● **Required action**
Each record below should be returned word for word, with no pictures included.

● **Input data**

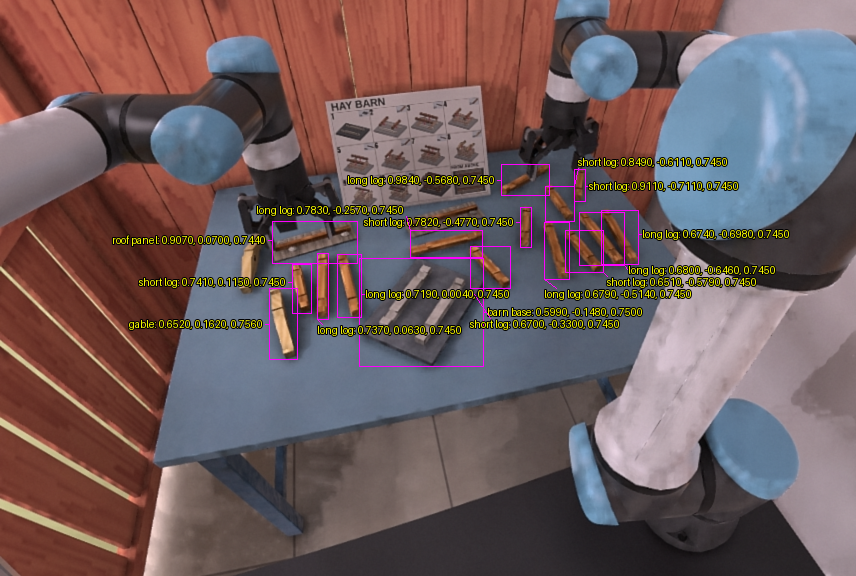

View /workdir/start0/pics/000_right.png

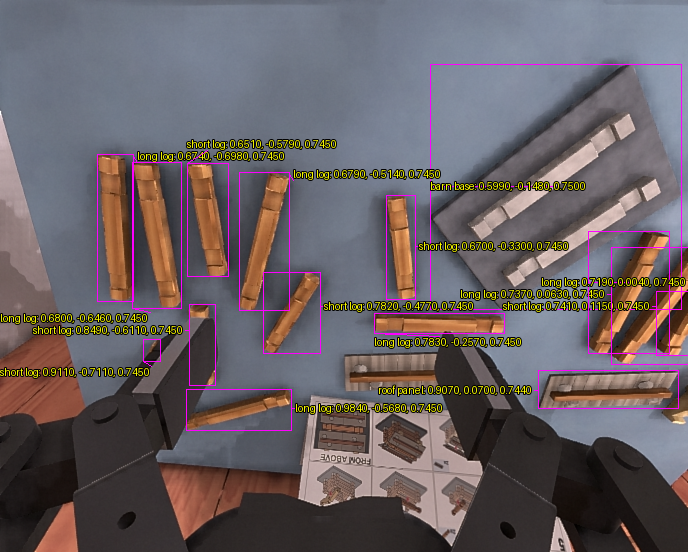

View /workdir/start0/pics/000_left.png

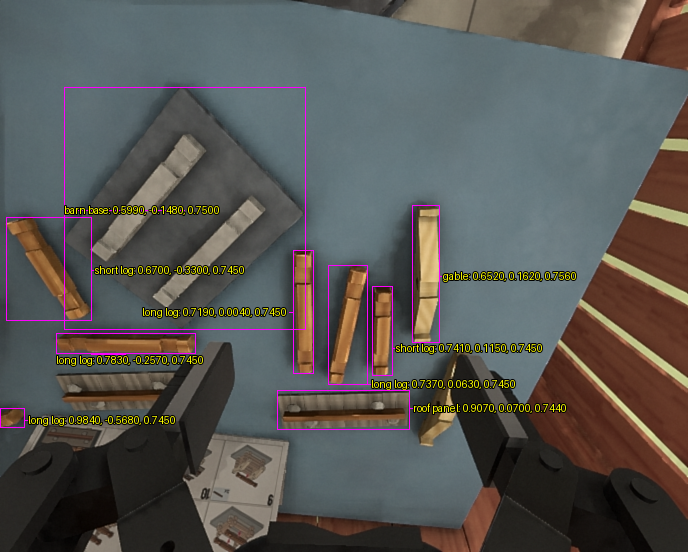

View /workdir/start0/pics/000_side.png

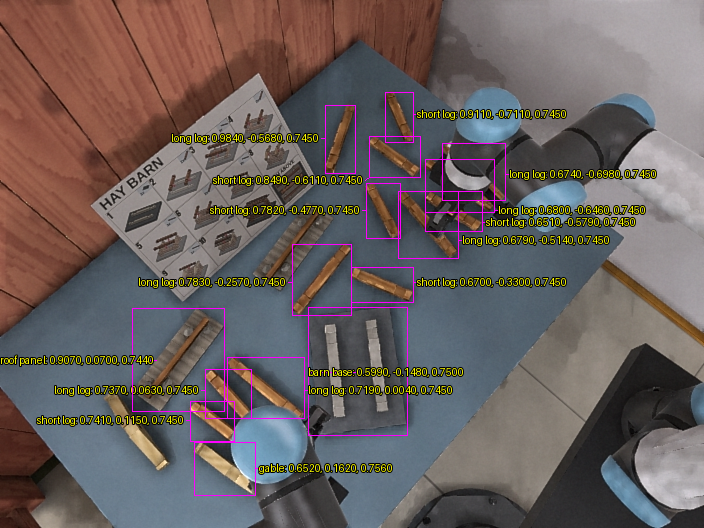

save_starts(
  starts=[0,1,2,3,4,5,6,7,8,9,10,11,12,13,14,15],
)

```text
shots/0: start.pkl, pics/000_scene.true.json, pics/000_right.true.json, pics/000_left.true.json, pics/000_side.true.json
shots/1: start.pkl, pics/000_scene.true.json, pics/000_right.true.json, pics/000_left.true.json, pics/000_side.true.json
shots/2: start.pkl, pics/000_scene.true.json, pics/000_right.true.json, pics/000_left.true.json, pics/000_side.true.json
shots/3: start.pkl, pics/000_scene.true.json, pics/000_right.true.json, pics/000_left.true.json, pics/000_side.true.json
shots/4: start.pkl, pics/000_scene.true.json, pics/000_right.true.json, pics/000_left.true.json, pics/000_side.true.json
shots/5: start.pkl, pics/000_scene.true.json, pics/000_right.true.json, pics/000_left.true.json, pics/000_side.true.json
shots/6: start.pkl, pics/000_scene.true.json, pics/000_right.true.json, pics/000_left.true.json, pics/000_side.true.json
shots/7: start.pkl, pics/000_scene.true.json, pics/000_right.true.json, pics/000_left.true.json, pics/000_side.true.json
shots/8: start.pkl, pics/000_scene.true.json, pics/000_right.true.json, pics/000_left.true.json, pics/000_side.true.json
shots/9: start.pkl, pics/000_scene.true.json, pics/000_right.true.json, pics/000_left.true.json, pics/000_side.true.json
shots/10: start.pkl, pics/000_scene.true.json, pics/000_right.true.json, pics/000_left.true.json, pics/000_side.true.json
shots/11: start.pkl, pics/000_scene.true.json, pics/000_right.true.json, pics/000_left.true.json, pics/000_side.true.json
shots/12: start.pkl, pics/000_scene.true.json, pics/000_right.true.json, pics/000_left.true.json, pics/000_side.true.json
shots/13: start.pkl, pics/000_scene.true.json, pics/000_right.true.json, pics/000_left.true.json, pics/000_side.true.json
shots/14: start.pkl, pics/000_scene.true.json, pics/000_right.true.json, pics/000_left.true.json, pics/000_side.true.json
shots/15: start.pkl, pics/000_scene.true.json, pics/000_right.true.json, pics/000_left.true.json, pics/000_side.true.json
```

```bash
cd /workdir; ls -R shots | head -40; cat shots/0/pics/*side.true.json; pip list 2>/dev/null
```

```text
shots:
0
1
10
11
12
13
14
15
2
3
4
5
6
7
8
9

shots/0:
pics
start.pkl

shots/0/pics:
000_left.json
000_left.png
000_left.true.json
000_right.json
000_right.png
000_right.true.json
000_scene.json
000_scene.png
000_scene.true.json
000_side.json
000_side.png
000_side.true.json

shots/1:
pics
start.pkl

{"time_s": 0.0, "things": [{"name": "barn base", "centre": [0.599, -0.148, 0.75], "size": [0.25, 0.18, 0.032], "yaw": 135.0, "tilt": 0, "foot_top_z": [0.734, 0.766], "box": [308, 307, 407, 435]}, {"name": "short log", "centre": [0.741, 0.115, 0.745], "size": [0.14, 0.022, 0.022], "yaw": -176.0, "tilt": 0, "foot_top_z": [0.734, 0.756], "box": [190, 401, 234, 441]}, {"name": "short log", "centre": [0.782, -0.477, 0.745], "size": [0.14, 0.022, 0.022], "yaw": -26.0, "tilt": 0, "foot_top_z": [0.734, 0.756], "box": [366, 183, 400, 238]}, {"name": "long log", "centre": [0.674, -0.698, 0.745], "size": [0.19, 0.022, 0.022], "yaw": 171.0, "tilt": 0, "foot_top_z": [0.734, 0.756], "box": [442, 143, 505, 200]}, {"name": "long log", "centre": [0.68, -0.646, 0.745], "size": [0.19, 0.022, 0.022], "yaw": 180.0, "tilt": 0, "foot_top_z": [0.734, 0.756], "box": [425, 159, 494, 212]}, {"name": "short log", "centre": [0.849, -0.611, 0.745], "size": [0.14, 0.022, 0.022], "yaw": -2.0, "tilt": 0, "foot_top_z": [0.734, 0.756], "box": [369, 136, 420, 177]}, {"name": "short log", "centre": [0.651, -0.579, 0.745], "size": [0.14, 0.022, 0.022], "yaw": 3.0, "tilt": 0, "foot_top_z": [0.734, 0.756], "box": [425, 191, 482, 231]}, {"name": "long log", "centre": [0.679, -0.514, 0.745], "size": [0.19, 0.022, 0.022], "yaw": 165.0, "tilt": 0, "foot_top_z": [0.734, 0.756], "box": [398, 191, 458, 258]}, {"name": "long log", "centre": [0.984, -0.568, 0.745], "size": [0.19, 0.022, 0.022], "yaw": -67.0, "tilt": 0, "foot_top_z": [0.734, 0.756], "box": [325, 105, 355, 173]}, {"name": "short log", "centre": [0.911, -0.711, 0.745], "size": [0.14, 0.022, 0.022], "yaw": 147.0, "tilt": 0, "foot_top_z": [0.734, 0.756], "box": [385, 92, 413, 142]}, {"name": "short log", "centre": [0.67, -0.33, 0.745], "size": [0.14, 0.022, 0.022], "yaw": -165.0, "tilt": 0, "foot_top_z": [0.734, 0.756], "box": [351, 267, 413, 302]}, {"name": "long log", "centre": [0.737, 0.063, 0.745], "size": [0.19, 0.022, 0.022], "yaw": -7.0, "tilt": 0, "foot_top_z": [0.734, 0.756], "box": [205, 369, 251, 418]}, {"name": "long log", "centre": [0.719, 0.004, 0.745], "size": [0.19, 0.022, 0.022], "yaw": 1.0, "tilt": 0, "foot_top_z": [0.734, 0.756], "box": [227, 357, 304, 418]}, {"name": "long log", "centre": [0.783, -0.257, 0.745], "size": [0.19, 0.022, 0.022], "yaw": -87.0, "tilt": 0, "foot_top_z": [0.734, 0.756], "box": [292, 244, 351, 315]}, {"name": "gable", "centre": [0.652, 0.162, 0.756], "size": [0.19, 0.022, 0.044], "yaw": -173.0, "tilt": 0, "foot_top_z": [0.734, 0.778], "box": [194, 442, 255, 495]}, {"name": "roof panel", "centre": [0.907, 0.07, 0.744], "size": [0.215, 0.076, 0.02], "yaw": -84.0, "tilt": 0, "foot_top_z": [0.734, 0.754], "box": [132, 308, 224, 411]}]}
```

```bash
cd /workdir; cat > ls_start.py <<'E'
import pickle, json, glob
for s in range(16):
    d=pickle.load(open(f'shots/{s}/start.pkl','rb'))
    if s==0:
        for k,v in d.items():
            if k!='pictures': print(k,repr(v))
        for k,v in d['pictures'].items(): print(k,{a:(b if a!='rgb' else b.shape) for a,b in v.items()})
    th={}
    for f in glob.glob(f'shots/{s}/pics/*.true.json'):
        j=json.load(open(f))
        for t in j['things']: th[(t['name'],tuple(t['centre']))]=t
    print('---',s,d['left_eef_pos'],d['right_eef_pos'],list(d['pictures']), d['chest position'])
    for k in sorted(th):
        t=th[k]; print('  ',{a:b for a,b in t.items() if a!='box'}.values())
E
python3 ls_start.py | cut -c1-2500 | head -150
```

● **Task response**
View /workdir/start0/pics/000_right.png


View /workdir/start0/pics/000_left.png


View /workdir/start0/pics/000_side.png


save_starts(
  starts=[0,1,2,3,4,5,6,7,8,9,10,11,12,13,14,15],
)

```text
shots/0: start.pkl, pics/000_scene.true.json, pics/000_right.true.json, pics/000_left.true.json, pics/000_side.true.json
shots/1: start.pkl, pics/000_scene.true.json, pics/000_right.true.json, pics/000_left.true.json, pics/000_side.true.json
shots/2: start.pkl, pics/000_scene.true.json, pics/000_right.true.json, pics/000_left.true.json, pics/000_side.true.json
shots/3: start.pkl, pics/000_scene.true.json, pics/000_right.true.json, pics/000_left.true.json, pics/000_side.true.json
shots/4: start.pkl, pics/000_scene.true.json, pics/000_right.true.json, pics/000_left.true.json, pics/000_side.true.json
shots/5: start.pkl, pics/000_scene.true.json, pics/000_right.true.json, pics/000_left.true.json, pics/000_side.true.json
shots/6: start.pkl, pics/000_scene.true.json, pics/000_right.true.json, pics/000_left.true.json, pics/000_side.true.json
shots/7: start.pkl, pics/000_scene.true.json, pics/000_right.true.json, pics/000_left.true.json, pics/000_side.true.json
shots/8: start.pkl, pics/000_scene.true.json, pics/000_right.true.json, pics/000_left.true.json, pics/000_side.true.json
shots/9: start.pkl, pics/000_scene.true.json, pics/000_right.true.json, pics/000_left.true.json, pics/000_side.true.json
shots/10: start.pkl, pics/000_scene.true.json, pics/000_right.true.json, pics/000_left.true.json, pics/000_side.true.json
shots/11: start.pkl, pics/000_scene.true.json, pics/000_right.true.json, pics/000_left.true.json, pics/000_side.true.json
shots/12: start.pkl, pics/000_scene.true.json, pics/000_right.true.json, pics/000_left.true.json, pics/000_side.true.json
shots/13: start.pkl, pics/000_scene.true.json, pics/000_right.true.json, pics/000_left.true.json, pics/000_side.true.json
shots/14: start.pkl, pics/000_scene.true.json, pics/000_right.true.json, pics/000_left.true.json, pics/000_side.true.json
shots/15: start.pkl, pics/000_scene.true.json, pics/000_right.true.json, pics/000_left.true.json, pics/000_side.true.json
```

```bash
cd /workdir; ls -R shots | head -40; cat shots/0/pics/*side.true.json; pip list 2>/dev/null
```

```text
shots:
0
1
10
11
12
13
14
15
2
3
4
5
6
7
8
9

shots/0:
pics
start.pkl

shots/0/pics:
000_left.json
000_left.png
000_left.true.json
000_right.json
000_right.png
000_right.true.json
000_scene.json
000_scene.png
000_scene.true.json
000_side.json
000_side.png
000_side.true.json

shots/1:
pics
start.pkl

{"time_s": 0.0, "things": [{"name": "barn base", "centre": [0.599, -0.148, 0.75], "size": [0.25, 0.18, 0.032], "yaw": 135.0, "tilt": 0, "foot_top_z": [0.734, 0.766], "box": [308, 307, 407, 435]}, {"name": "short log", "centre": [0.741, 0.115, 0.745], "size": [0.14, 0.022, 0.022], "yaw": -176.0, "tilt": 0, "foot_top_z": [0.734, 0.756], "box": [190, 401, 234, 441]}, {"name": "short log", "centre": [0.782, -0.477, 0.745], "size": [0.14, 0.022, 0.022], "yaw": -26.0, "tilt": 0, "foot_top_z": [0.734, 0.756], "box": [366, 183, 400, 238]}, {"name": "long log", "centre": [0.674, -0.698, 0.745], "size": [0.19, 0.022, 0.022], "yaw": 171.0, "tilt": 0, "foot_top_z": [0.734, 0.756], "box": [442, 143, 505, 200]}, {"name": "long log", "centre": [0.68, -0.646, 0.745], "size": [0.19, 0.022, 0.022], "yaw": 180.0, "tilt": 0, "foot_top_z": [0.734, 0.756], "box": [425, 159, 494, 212]}, {"name": "short log", "centre": [0.849, -0.611, 0.745], "size": [0.14, 0.022, 0.022], "yaw": -2.0, "tilt": 0, "foot_top_z": [0.734, 0.756], "box": [369, 136, 420, 177]}, {"name": "short log", "centre": [0.651, -0.579, 0.745], "size": [0.14, 0.022, 0.022], "yaw": 3.0, "tilt": 0, "foot_top_z": [0.734, 0.756], "box": [425, 191, 482, 231]}, {"name": "long log", "centre": [0.679, -0.514, 0.745], "size": [0.19, 0.022, 0.022], "yaw": 165.0, "tilt": 0, "foot_top_z": [0.734, 0.756], "box": [398, 191, 458, 258]}, {"name": "long log", "centre": [0.984, -0.568, 0.745], "size": [0.19, 0.022, 0.022], "yaw": -67.0, "tilt": 0, "foot_top_z": [0.734, 0.756], "box": [325, 105, 355, 173]}, {"name": "short log", "centre": [0.911, -0.711, 0.745], "size": [0.14, 0.022, 0.022], "yaw": 147.0, "tilt": 0, "foot_top_z": [0.734, 0.756], "box": [385, 92, 413, 142]}, {"name": "short log", "centre": [0.67, -0.33, 0.745], "size": [0.14, 0.022, 0.022], "yaw": -165.0, "tilt": 0, "foot_top_z": [0.734, 0.756], "box": [351, 267, 413, 302]}, {"name": "long log", "centre": [0.737, 0.063, 0.745], "size": [0.19, 0.022, 0.022], "yaw": -7.0, "tilt": 0, "foot_top_z": [0.734, 0.756], "box": [205, 369, 251, 418]}, {"name": "long log", "centre": [0.719, 0.004, 0.745], "size": [0.19, 0.022, 0.022], "yaw": 1.0, "tilt": 0, "foot_top_z": [0.734, 0.756], "box": [227, 357, 304, 418]}, {"name": "long log", "centre": [0.783, -0.257, 0.745], "size": [0.19, 0.022, 0.022], "yaw": -87.0, "tilt": 0, "foot_top_z": [0.734, 0.756], "box": [292, 244, 351, 315]}, {"name": "gable", "centre": [0.652, 0.162, 0.756], "size": [0.19, 0.022, 0.044], "yaw": -173.0, "tilt": 0, "foot_top_z": [0.734, 0.778], "box": [194, 442, 255, 495]}, {"name": "roof panel", "centre": [0.907, 0.07, 0.744], "size": [0.215, 0.076, 0.02], "yaw": -84.0, "tilt": 0, "foot_top_z": [0.734, 0.754], "box": [132, 308, 224, 411]}]}
```

```bash
cd /workdir; cat > ls_start.py <<'E'
import pickle, json, glob
for s in range(16):
    d=pickle.load(open(f'shots/{s}/start.pkl','rb'))
    if s==0:
        for k,v in d.items():
            if k!='pictures': print(k,repr(v))
        for k,v in d['pictures'].items(): print(k,{a:(b if a!='rgb' else b.shape) for a,b in v.items()})
    th={}
    for f in glob.glob(f'shots/{s}/pics/*.true.json'):
        j=json.load(open(f))
        for t in j['things']: th[(t['name'],tuple(t['centre']))]=t
    print('---',s,d['left_eef_pos'],d['right_eef_pos'],list(d['pictures']), d['chest position'])
    for k in sorted(th):
        t=th[k]; print('  ',{a:b for a,b in t.items() if a!='box'}.values())
E
python3 ls_start.py | cut -c1-2500 | head -150
```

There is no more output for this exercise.